Exactly two years have passed since Tony Lusardi’s girlfriend, Lauren Rousseau, died in the Newtown, Connecticut, school shooting.

He still thinks about her every day.

“I miss her a lot,” Lusardi, 32, tells PEOPLE. “I think about her all the time.”

Lusardi lost his girlfriend of two years on Dec. 14, 2012, when 20-year-old Adam Lanza shot his way into Sandy Hook Elementary School, killing 20 first graders and six adults – including 30-year-old Rousseau, a substitute teacher who had dreamed of working at an elementary school since she was a child.

Lanza shot and killed his mother in their home before driving to the school and turning a gun on himself when police arrived.

The school massacre – the second worst in U.S. history – shattered the lives of the victims’ families and their loved ones, leaving the town and the nation reeling.

Two Years Later

In the past two years since the shooting, the victims’ parents and Newtown residents, who formed Sandy Hook Promise, joined with others around the nation to create laws protecting children from gun violence.

But Congress has not passed legislation to date. Since Dec. 15, 2012, there have been at least 94 shootings at schools and colleges – an average of one per week, according to an analysis by Everytown for Gun Safety.

Those closest to the victims are still grappling with the losses they suffered that day. Victims’ families and residents of the bucolic town, including some of the children who were in the school that day, are still traumatized. ”

We’ve found the issues are more complex in the second year,” Newtown Superintendent Joseph Eradi told the Associated Press. “A lot of people were running on adrenaline that first year.”

Compared to the first year, when Lusardi struggled to get through each day without Rousseau, he says, “I’m doing better. It’s so cliché to say time heals all wounds. I don’t really think that time heals all wounds. I think it gives you a good amount of space to get busy with other things and have other things crowd your mind.”

Lusardi has kept busy this year with his job in tech sales and a move to another house. But he says he decided not to attend memorials or events centered around the tragedy that took his girlfriend from him.

“It just got to be too much,” he says. “The amount of things that we all ran around to during the first year was quite heavy. It was emotionally heavy. It wears you down.”

He did attend the May dedication ceremony for a playground, Where Angels Play, built in Rousseau’s honor on Long Beach Island, New Jersey.

Missing Lauren

Lusardi hasn’t had the heart to date anyone since he lost Rousseau.

“I haven’t been putting a ton of effort into that,” he says. “I’m just not up to it for the most part.”

He says he misses going to movies with her, talking to her on the phone and laughing over the many inside jokes they shared. He’s not sure what she would think of the “big, bushy beard” he has grown in the last year.

Losing the woman he loved in such a violent way has certainly changed him, he says.

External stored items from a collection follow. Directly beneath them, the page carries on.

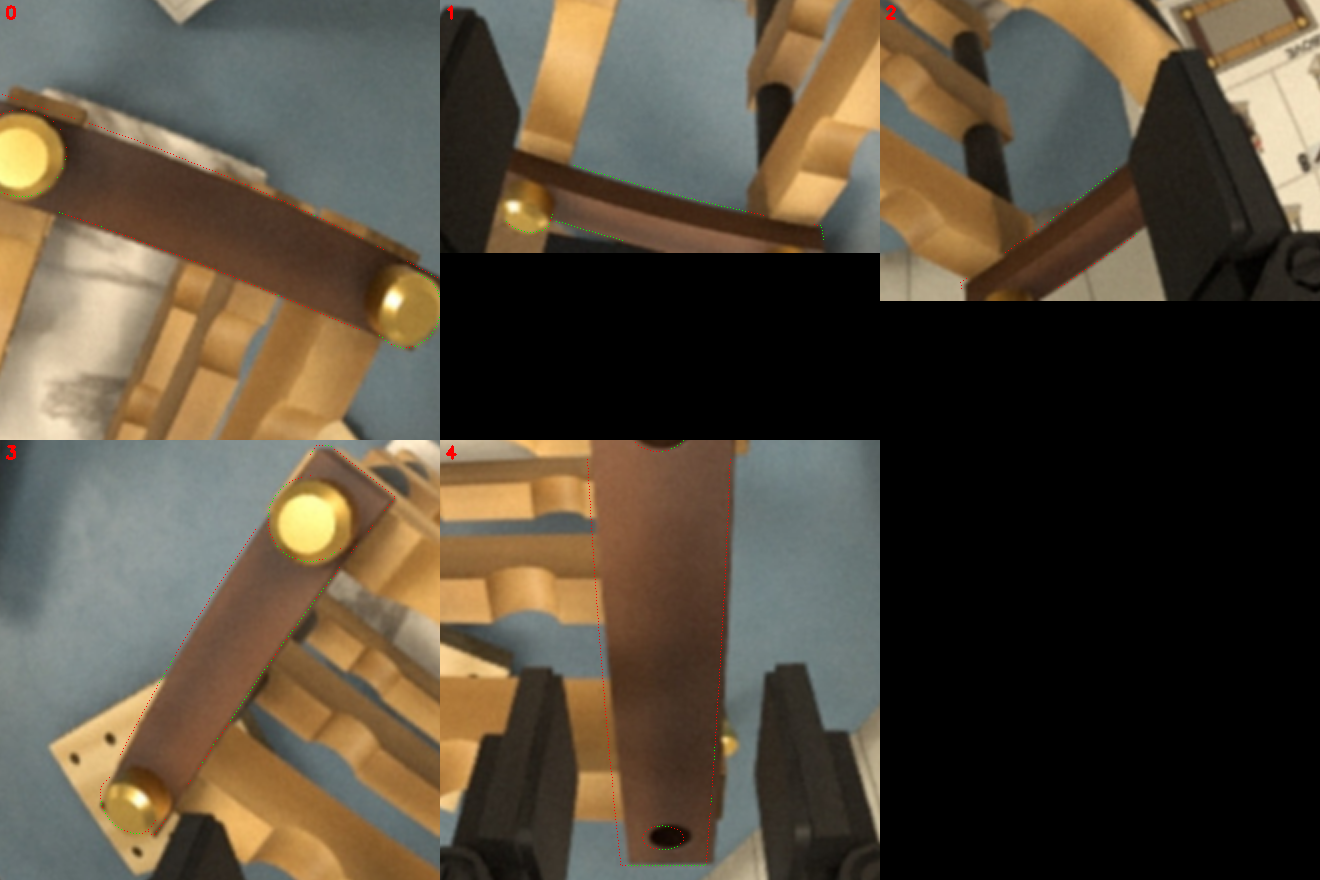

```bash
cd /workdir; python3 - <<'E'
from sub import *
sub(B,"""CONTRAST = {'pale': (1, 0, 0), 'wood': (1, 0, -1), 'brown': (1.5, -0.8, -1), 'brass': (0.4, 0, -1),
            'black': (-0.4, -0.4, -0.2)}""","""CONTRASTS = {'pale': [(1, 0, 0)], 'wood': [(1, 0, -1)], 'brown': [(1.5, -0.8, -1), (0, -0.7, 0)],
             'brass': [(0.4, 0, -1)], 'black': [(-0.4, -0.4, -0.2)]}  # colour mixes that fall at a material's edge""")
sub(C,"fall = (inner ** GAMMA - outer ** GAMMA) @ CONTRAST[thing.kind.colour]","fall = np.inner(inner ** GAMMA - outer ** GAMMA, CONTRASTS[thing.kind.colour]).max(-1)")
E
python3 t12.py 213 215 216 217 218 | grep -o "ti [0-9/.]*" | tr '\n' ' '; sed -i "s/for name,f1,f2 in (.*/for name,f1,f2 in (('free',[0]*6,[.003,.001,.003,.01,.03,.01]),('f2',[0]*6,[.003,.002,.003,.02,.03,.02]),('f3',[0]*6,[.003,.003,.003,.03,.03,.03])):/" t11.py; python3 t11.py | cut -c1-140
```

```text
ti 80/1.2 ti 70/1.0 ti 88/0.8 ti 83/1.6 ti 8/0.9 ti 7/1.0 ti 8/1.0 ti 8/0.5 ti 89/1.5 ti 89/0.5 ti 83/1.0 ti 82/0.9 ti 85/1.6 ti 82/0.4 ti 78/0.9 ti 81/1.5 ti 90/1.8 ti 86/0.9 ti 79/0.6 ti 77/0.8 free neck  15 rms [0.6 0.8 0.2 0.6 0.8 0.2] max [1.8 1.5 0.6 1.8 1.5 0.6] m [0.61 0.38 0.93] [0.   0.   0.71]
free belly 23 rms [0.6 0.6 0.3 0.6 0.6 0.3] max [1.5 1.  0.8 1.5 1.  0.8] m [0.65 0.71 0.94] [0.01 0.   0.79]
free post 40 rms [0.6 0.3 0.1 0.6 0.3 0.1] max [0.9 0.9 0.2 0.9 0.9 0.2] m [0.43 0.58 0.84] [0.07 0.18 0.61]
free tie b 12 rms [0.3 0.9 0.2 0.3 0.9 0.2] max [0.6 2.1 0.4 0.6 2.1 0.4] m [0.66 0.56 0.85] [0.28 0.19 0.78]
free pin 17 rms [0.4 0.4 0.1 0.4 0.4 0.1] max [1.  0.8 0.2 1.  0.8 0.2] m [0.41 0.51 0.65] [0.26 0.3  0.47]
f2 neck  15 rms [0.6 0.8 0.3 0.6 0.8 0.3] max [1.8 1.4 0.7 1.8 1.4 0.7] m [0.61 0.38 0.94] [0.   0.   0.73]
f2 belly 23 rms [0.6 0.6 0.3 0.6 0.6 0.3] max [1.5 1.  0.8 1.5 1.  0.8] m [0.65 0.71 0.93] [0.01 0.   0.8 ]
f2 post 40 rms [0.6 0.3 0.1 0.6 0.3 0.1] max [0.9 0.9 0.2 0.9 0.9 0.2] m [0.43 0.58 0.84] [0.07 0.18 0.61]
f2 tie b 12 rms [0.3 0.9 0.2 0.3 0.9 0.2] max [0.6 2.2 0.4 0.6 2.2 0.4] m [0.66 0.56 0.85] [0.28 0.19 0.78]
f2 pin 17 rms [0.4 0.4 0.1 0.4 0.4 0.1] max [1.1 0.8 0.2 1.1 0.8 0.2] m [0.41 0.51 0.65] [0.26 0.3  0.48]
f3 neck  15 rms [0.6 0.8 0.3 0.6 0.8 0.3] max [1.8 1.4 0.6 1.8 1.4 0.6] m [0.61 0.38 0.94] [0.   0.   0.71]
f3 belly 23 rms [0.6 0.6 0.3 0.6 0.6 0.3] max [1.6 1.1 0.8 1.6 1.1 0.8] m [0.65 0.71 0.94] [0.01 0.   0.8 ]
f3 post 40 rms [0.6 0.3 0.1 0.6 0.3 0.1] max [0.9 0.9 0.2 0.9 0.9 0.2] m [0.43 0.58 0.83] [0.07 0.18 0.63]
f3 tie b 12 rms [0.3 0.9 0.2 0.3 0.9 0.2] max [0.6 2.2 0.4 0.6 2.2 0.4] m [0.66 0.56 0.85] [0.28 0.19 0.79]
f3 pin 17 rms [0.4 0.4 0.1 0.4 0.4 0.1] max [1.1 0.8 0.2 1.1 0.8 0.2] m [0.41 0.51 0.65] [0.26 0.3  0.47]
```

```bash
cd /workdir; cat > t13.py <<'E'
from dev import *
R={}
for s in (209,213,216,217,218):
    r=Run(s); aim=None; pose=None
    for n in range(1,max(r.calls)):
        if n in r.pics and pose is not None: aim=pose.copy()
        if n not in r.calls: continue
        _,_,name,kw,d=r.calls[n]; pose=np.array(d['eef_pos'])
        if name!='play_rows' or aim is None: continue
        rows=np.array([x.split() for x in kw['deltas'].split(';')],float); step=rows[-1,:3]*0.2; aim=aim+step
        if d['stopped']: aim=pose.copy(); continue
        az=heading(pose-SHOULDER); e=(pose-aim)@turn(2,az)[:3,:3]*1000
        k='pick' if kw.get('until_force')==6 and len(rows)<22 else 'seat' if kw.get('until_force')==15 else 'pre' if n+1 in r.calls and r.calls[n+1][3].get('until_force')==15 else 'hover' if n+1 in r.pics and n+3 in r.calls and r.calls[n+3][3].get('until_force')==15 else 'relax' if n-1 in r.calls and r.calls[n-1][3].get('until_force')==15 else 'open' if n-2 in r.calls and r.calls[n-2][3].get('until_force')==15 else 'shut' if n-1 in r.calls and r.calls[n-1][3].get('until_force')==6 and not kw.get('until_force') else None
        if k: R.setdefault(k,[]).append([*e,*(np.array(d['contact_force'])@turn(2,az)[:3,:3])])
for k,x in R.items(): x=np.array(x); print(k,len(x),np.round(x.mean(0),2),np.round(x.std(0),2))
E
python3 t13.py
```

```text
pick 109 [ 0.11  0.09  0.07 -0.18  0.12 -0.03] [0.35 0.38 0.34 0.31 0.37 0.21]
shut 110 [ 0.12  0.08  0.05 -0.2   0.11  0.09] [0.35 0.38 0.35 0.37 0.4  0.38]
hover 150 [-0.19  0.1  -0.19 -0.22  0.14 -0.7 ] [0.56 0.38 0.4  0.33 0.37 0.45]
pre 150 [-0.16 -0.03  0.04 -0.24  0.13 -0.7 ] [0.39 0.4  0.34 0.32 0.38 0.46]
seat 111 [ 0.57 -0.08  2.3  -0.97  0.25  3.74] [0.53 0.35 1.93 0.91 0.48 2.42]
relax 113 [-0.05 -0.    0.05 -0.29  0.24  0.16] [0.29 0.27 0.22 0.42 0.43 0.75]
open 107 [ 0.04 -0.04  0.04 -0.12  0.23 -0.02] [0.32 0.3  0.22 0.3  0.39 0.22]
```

“I’m more serious now,” he says. “I know I’m joking about my beard, but after something like this happens, you certainly look at things in a much different light. I try to enjoy everything I do every day because you never know what will happen next.”

Lusardi and his family still keep in touch with Rousseau’s parents and brothers. His parents often go to dinner with her mother.

Each June since she died, the two families have celebrated her birthday together – without her there.

On Sunday, flags will be flown at half-staff throughout the state to commemorate the two-year anniversary of the shooting. Lusardi plans to mark the anniversary quietly, possibly with family and friends or maybe just by himself.

“I just want to think about her in private,” he says. “She meant so much to me. It is still so hard.”

As for the future, Lusardi knows that he will feel Rousseau’s loss for the rest of his life.

“People say, ‘Oh, things get better as time goes on and things won’t affect you as much,'” he says. “I don’t know about that. I’ve seen reports where they talk to D-Day or Pearl Harbor veterans in their 90s. When the vet mentions his friend who died, he will start crying. Here he is in his 90s and this happened 70 years ago. Things that happen to you negatively – or positively – resonate with you for your entire life. I will never forget what happened.”